Чаще всего у нас бывает 1 или 2 реакции, которые проявляются в зависимости от ситуации и нашего состояния (устали – не устали, выспались, состояние сытости – голода и пр.).

     Нет плохой или хорошей реакции на стресс, такой способ реагирования просто ЕСТЬ. И нам остаётся принять во внимание такую нашу человеческую особенность и научиться с этим жить.
     Эти реакции оставляют нас в отрыве от реальности, в момент острого переживания стресса мы теряем связь с окружающим миром и действуем на автомате, что может привести к нежелательным последствиям.

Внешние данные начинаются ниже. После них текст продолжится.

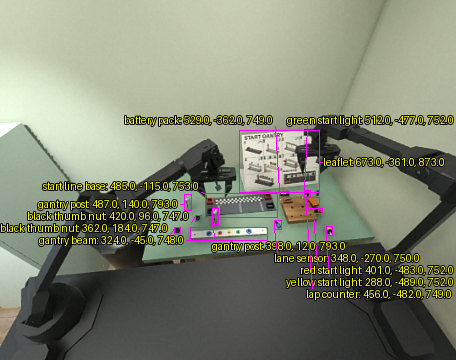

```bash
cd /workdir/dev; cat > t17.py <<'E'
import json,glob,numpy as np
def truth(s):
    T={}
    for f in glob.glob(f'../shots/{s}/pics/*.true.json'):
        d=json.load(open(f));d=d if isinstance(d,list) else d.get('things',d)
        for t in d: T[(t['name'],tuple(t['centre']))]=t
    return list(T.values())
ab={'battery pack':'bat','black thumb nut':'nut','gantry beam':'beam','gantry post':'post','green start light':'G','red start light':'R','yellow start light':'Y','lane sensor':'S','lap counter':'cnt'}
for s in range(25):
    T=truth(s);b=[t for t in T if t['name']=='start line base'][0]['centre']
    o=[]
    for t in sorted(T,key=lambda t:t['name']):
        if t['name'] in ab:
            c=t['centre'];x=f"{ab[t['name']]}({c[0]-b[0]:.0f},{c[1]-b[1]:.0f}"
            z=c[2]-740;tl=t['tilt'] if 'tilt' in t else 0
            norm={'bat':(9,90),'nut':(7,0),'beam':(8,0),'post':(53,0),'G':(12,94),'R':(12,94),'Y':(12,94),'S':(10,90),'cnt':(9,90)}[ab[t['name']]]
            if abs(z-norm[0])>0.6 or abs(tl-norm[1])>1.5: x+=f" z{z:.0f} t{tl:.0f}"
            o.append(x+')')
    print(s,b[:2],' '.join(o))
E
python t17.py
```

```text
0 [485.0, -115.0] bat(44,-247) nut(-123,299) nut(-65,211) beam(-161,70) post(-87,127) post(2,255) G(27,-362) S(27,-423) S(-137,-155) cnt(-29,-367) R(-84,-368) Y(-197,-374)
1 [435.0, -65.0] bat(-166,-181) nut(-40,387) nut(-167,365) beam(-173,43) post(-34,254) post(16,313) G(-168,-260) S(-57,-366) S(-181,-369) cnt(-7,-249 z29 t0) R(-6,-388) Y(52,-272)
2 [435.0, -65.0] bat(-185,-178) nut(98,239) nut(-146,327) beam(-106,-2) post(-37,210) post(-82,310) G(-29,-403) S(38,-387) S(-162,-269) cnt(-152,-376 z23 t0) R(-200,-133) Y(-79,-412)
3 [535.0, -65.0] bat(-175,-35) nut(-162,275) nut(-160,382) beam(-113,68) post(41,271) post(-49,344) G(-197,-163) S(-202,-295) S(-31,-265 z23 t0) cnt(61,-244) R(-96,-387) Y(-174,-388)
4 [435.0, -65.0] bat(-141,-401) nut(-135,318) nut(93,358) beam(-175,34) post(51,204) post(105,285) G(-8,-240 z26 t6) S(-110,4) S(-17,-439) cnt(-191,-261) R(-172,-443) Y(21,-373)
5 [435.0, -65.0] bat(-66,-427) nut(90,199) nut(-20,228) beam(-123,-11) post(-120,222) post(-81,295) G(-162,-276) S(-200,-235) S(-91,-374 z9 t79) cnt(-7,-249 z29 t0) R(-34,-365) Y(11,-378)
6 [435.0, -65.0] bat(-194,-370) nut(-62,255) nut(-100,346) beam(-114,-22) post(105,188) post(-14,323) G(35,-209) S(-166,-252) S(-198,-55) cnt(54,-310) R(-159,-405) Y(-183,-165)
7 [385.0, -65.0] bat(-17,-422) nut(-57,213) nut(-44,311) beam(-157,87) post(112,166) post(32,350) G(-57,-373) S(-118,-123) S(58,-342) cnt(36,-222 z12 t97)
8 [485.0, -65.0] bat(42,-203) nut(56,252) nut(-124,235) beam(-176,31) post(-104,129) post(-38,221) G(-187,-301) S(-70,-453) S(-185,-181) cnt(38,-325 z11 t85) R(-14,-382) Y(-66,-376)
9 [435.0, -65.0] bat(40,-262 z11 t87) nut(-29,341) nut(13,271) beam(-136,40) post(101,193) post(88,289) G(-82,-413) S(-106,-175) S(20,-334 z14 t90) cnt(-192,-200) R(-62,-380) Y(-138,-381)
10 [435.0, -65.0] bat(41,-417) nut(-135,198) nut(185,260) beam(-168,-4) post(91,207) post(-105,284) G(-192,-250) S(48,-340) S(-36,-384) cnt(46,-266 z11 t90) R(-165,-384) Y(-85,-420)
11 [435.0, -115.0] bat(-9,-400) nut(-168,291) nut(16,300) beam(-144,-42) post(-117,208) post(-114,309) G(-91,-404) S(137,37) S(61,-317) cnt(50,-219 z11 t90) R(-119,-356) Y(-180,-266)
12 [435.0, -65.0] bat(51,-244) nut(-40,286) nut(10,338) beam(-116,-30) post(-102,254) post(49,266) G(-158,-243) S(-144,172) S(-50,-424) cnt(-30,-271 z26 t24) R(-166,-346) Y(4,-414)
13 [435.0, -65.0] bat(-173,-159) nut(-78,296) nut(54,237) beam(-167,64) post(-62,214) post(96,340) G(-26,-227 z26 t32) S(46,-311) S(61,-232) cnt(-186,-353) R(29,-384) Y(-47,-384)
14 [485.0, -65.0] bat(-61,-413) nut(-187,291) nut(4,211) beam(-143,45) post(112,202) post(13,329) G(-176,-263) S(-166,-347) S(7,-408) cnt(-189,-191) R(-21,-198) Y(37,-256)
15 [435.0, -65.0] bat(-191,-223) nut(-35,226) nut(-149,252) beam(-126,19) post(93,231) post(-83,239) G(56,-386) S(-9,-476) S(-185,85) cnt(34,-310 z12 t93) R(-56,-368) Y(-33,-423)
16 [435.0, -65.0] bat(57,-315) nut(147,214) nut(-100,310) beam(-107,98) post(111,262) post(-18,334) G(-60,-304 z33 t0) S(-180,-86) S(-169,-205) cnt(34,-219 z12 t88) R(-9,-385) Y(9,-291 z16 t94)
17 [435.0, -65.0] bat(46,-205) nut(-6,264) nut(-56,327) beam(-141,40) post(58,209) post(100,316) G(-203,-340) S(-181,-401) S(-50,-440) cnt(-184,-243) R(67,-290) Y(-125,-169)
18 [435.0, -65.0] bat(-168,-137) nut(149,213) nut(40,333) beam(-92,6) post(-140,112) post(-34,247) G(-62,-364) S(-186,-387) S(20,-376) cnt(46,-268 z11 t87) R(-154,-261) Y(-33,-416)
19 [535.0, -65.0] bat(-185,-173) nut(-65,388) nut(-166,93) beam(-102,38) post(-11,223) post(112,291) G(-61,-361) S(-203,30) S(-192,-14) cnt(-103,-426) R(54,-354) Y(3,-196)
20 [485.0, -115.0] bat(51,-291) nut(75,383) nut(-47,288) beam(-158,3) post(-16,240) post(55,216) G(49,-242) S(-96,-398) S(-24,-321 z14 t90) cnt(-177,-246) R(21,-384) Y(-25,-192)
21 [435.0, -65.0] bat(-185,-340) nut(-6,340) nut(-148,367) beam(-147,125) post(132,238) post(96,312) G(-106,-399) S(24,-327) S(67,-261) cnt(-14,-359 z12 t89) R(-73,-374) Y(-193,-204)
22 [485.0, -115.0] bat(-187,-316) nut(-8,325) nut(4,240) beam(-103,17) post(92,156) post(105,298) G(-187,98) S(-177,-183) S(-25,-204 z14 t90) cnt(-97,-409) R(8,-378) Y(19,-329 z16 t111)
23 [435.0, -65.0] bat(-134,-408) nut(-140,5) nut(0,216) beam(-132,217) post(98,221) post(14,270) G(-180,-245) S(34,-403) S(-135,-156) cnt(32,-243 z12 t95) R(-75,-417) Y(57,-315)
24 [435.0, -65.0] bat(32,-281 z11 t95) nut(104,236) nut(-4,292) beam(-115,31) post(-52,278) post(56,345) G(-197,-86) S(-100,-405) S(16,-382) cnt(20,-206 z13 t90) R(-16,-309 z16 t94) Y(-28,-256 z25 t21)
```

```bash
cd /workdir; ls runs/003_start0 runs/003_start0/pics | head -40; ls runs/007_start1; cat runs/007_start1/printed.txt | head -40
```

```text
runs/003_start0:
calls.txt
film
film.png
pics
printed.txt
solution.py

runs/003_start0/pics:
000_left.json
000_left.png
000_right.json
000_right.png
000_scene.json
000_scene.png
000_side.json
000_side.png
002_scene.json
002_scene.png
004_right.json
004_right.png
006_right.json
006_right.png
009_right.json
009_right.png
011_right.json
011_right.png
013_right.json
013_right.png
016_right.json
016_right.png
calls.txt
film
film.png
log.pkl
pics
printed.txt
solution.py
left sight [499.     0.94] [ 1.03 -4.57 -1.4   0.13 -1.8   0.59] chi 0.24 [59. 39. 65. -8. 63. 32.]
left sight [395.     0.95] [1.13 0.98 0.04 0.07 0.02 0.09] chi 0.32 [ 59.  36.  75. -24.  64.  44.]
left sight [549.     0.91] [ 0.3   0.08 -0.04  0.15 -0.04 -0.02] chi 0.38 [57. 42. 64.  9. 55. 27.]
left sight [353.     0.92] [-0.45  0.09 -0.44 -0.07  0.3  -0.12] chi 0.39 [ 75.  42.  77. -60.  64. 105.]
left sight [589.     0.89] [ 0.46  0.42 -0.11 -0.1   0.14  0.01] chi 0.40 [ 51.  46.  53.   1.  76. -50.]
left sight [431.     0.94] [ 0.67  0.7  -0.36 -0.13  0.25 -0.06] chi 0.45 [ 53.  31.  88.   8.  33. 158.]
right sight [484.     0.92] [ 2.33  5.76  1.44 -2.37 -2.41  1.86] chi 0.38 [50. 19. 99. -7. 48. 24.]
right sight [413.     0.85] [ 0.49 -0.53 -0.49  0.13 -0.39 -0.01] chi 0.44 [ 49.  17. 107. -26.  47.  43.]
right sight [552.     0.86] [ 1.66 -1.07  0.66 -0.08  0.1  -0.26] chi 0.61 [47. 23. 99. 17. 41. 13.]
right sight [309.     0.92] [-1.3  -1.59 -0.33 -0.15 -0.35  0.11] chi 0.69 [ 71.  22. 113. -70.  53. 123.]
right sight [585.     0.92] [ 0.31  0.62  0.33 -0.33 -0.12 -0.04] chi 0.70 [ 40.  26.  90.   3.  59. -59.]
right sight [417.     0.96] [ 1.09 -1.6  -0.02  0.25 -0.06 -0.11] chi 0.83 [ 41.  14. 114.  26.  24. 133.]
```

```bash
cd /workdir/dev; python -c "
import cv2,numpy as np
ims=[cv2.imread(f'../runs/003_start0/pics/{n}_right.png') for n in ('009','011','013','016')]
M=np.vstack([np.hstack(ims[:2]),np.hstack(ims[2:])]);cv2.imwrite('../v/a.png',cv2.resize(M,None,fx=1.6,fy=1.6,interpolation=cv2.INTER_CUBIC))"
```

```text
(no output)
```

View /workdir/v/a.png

     Спешу обрадовать, даже с такими состояниями можно справляться.
Хочу поделиться несколькими приёмами, помогающими привести себя в порядок и восстановить связь со своей разумной логической частью.
     Перечисленные реакции на стресс условно можно разделить на
— активные («беги», «борись»)
— пассивные («замри»).

     На такие же 2 группы мы разделим и приёмы самопомощи.
     Итак, самопомощь при активных реакциях на острую эмоциональную ситуацию:
В таком состоянии человек больше обращён к внешнему миру, ускорен, поэтому основной принцип самопомощи – замедлиться, прислушаться к себе.

  1. Дыхание
    Послушайте своё дыхание, считайте свои вздохи и выдохи.
  2. Тело
    Обратите внимание на своё тело, что чувствует сейчас ваше тело? Какие касания, прикосновения? Какие вещи касаются вашего тела?
    Например, ремешок часов касается запястья, кольцо чуть сдавливает палец, воротник слегка натирает шею, ремень обтягивает и т.д.
  3. Разум
    Начните перечислять алфавит в обратном порядке: Я, Ю, Э…
    Если тяжело с алфавитом – начните считать в обратном порядке от 1000: 1000, 999, 998, 997…

 

     Самопомощь при пассивной реакции на стресс:
     В этом случае наше внимание обращено внутрь себя, мы слишком сосредотачиваемся на внутренних ощущениях и событиях, и поэтому тоже не можем логически мыслить и принимать решения. Решение – обратить своё внимание на внешний мир. Как это сделать?

  1. Звуки
    Прислушиваться, слушать внешние звуки, окружающие вас: тиканье часов, разговор людей в соседней комнате, гул машин за окном, гудение вентилятора и т.д.
  2. Дыхание
    Сделайте несколько глубоких ритмичных вздохов-выдохов.
    В таком состоянии люди часто «забывают» дышать, дыхание становится слишком медленным и поверхностным.
  3. Ноги
    Почувствуйте ногами пол: какой пол – деревянный, теплый, холодный? (по возможности можно даже снять обувь); встаньте обеими ногами на пол, как будто бы прощупайте его ступнями.

 

     Для возвращения себя в реальность достаточно запомнить и применять 1-2 приёма из подходящих. Все эти приёмы простые, эффективные, доступные для использования в любой ситуации: на совещании, в транспорте, на прогулке, на семейном обеде, и помогут вам быстро успокоиться и принять нужное решение.

Какой приём вы приметили для себя? Какой будете применять?